Ora, un monaco che abbia
riconosciuto tutte queste cose, le rinnega, e se ciò accade allora è
provato e proclamato il suo amore per lo Svegliato in questo modo:
"Questo è il Sublime, il Santo, il perfetto Svegliato, l'Esperto di
sapienza e di vita, il Benvenuto, il Conoscitore del mondo,
l'incomparabile Guida dell'umano gregge, il Maestro degli dei e degli
uomini"; è provato il suo amore alla dottrina: "Bene annunziata è dal
Sublime la dottrina evidente, senza tempo, incitante, invitante, ad ogni
intelligente intelleggibile"; è provato il suo amore ai discepoli:
"L'ordine, il Sangha, è, presso il Sublime, bene, degnamente,
rettamente, convenientemente affidato, quattro paia di uomini, otto
specie di uomini [?]: questo è l'ordine del Sublime, che merita
devozione e doni, elemosina e saluto, che è la più santa sede del
mondo". Il detto monaco ha però abbandonato, smesso, disciolto,
rinnegato e rigettato il riguardo: conosce il distacco da tutto [?].

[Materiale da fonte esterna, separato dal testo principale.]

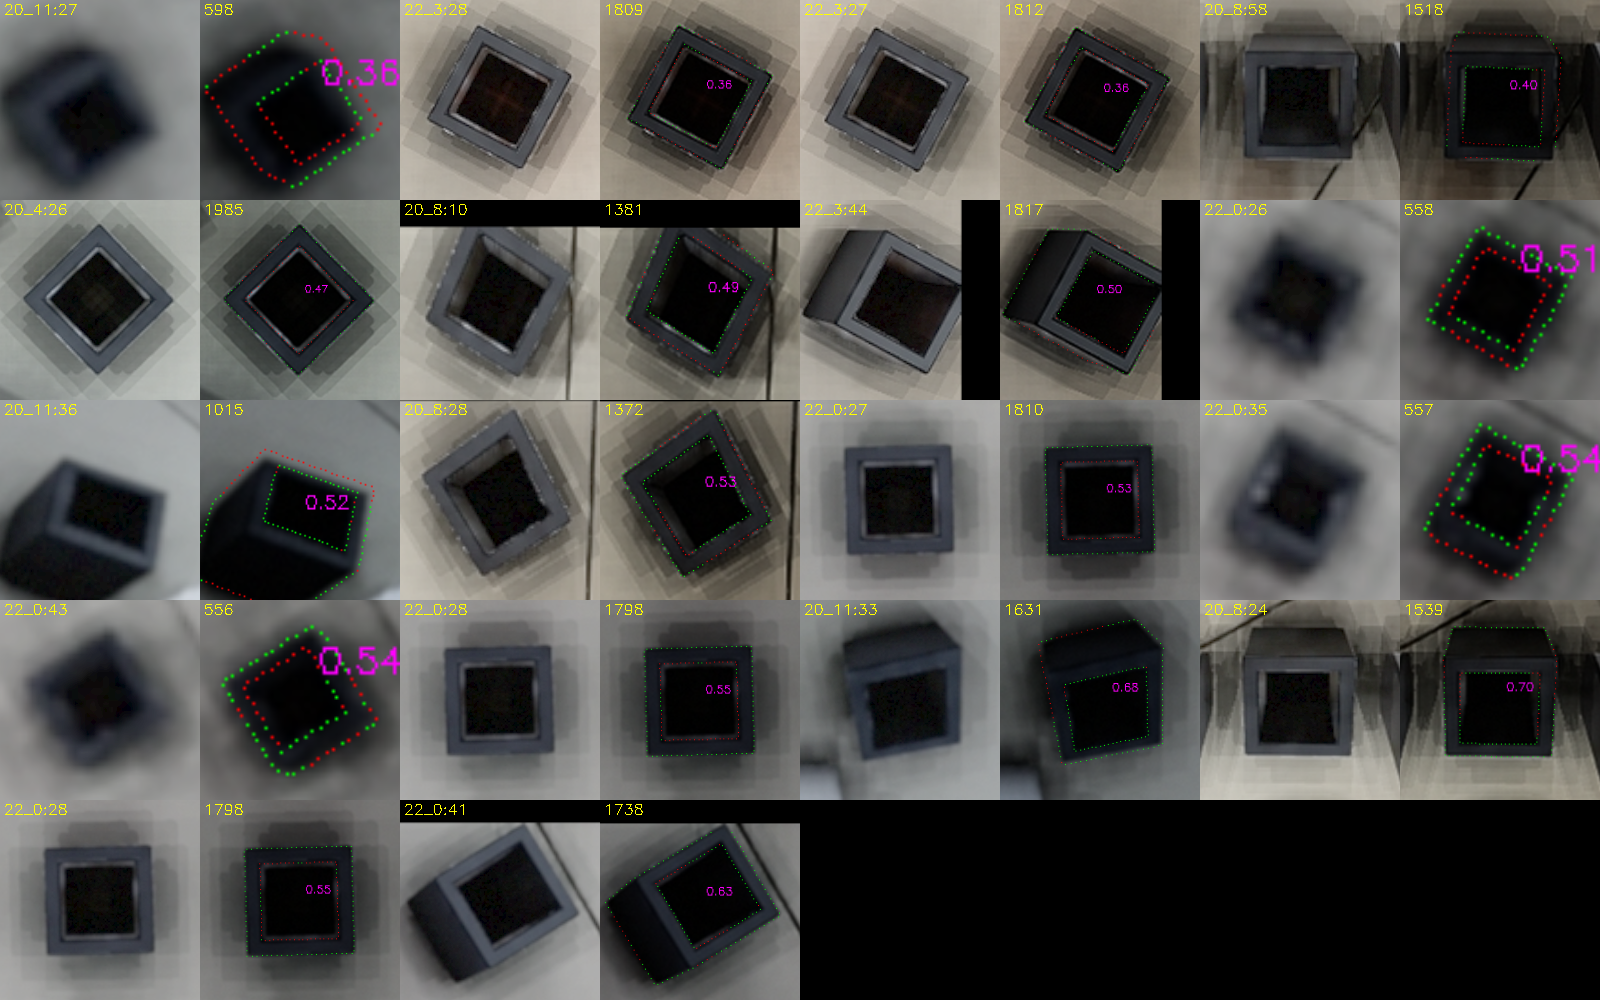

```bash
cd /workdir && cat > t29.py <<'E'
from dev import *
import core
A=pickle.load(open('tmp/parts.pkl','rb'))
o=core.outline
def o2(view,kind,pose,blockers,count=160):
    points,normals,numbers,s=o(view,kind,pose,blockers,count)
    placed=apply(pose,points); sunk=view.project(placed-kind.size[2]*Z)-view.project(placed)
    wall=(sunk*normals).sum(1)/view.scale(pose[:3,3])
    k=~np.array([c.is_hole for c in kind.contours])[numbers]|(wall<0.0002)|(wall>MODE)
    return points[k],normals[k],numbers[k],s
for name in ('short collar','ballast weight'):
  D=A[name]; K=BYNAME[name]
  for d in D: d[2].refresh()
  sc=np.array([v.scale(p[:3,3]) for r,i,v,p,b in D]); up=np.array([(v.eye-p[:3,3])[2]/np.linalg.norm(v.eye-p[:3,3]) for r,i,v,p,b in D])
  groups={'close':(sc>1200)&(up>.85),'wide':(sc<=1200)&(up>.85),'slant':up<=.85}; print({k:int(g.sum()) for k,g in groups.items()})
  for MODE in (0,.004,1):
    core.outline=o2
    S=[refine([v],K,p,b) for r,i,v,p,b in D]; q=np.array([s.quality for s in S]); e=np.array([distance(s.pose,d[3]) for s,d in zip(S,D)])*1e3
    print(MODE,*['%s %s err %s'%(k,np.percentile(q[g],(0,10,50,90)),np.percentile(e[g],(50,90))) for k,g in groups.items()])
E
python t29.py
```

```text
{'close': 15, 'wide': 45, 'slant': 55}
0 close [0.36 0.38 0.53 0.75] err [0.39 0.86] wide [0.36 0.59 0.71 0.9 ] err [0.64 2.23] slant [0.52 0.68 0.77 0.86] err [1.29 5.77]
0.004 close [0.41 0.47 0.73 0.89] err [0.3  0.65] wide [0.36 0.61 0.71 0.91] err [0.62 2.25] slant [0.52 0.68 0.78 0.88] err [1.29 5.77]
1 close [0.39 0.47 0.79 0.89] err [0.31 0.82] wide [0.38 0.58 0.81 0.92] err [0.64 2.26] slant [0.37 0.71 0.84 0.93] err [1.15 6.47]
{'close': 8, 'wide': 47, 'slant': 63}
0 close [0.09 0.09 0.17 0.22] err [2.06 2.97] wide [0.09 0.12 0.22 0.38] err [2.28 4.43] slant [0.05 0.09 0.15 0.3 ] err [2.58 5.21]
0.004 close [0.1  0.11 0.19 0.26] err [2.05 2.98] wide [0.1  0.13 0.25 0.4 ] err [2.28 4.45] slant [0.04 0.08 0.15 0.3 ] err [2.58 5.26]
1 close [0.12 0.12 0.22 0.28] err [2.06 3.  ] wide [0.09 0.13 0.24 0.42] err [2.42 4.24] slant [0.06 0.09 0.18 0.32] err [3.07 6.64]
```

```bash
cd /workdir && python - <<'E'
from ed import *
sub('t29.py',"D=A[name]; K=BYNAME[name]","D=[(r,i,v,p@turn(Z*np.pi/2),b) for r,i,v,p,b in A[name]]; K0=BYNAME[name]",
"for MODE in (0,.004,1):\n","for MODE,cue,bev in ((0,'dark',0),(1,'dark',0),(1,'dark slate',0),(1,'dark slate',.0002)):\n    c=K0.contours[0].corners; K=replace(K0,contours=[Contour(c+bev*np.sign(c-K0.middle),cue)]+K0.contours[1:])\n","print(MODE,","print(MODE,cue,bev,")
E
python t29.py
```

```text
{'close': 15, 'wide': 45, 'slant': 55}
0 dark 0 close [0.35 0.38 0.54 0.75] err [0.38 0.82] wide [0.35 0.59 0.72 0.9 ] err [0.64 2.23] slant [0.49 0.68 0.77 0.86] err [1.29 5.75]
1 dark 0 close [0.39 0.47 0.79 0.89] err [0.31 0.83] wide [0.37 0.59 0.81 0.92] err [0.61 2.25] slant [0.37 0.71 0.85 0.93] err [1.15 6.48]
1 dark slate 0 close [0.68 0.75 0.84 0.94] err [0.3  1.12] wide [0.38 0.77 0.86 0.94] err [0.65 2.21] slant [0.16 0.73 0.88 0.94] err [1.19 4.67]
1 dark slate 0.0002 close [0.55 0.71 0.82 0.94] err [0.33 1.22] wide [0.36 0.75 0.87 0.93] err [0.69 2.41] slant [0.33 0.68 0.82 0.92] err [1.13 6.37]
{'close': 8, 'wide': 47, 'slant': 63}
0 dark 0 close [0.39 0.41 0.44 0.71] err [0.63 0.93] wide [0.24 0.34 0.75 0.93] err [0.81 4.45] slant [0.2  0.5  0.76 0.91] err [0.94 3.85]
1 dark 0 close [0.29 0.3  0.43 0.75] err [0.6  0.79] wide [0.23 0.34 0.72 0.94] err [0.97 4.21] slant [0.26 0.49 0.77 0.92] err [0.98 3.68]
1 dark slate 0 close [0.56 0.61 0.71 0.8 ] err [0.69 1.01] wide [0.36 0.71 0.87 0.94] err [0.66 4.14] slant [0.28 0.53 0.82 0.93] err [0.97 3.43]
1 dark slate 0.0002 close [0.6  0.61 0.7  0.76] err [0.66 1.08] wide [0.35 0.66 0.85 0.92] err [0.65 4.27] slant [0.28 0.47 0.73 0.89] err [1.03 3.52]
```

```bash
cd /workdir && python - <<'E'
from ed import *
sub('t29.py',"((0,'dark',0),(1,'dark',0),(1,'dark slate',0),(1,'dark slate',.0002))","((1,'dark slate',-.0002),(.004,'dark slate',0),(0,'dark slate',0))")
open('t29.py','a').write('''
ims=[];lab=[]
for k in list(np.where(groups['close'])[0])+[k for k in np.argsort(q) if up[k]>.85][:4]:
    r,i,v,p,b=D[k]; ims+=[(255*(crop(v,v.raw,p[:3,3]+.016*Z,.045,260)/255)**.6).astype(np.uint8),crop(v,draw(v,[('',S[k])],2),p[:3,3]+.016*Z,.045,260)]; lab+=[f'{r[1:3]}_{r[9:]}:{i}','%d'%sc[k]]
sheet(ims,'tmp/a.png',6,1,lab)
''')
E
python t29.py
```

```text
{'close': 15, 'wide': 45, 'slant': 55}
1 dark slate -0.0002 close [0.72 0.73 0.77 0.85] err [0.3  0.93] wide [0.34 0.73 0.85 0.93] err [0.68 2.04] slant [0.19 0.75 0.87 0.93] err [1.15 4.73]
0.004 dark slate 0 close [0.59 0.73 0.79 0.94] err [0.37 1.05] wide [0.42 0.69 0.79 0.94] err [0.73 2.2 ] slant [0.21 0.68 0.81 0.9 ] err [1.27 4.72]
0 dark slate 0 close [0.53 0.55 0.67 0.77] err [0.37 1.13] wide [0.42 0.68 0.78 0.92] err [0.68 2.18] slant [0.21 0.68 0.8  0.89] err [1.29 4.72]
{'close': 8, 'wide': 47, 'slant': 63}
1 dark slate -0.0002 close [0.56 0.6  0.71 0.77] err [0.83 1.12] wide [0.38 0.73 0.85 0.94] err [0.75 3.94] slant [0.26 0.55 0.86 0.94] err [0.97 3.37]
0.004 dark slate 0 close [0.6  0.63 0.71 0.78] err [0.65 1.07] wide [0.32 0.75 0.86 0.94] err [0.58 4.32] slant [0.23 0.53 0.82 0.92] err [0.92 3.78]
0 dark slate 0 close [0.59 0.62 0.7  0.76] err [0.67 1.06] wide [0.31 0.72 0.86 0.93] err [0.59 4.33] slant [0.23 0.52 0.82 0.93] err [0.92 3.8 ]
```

"Il mio amore per lo Svegliato,
per la dottrina e per i discepoli è provato": così egli acquista la
comprensione del senso, la comprensione della dottrina, l'intelligente
deliziarsi della dottrina. Tale delizia lo rende beato. Il corpo del
beato si calma. Il calmo prova fisica serenità. Il cuore del sereno
prova raccoglimento.
Ora un monaco che possiede tale
virtù, tale dottrina, tale sapienza, può anche godere cibo mendicato che
sia fatto di riso scelto, ben saporito e condito, e ciò non lo
danneggia. Così come una veste sudicia e piena di macchie, lavata in
acqua chiara diviene nitida e tersa, oppure l'oro fuso nel crogiolo
diventa schietto e puro; così pure un monaco che possiede tale virtù,
tale dottrina, tale sapienza, può anche godere cibo mendicato.
Rimanendo con animo amorevole
egli irradia in tutte le direzioni, nord, sud, est, ovest, zenit e
nadir, dappertutto riconoscendosi, il mondo intero amorevolmente, con
ampio, profondo, illimitato animo, schiarito da rabbia e rancore.
Lo stesso egli fa con animo
compassionevole, con animo lieto, con animo immoto.
"Così è", egli comprende; "Vi è
ciò che è volgare e vi è ciò che è nobile, e vi è una libertà più alta
di questa percepita dai sensi". E in tale contemplazione, in tale
visione il suo cuore viene redento dalla mania del desiderio, dalla
mania dell'esistenza, dalla mania dell'errore. Sorge in lui questa
conoscenza: "Nel redento è la redenzione". Comprende allora: "Esaurita è
la vita, compiuta la santità, operata l'opera, non esiste più questo
mondo". Questo si chiama, monaci, un monaco purificato nell'intimo."
In quel frattempo si era
avvicinato al Sublime il brâhmano Sundariko Bhâradvâjo che si rivolse a
lui chiedendo: "Va forse il signore Gotamo a bagnarsi nella Bâhukâ?"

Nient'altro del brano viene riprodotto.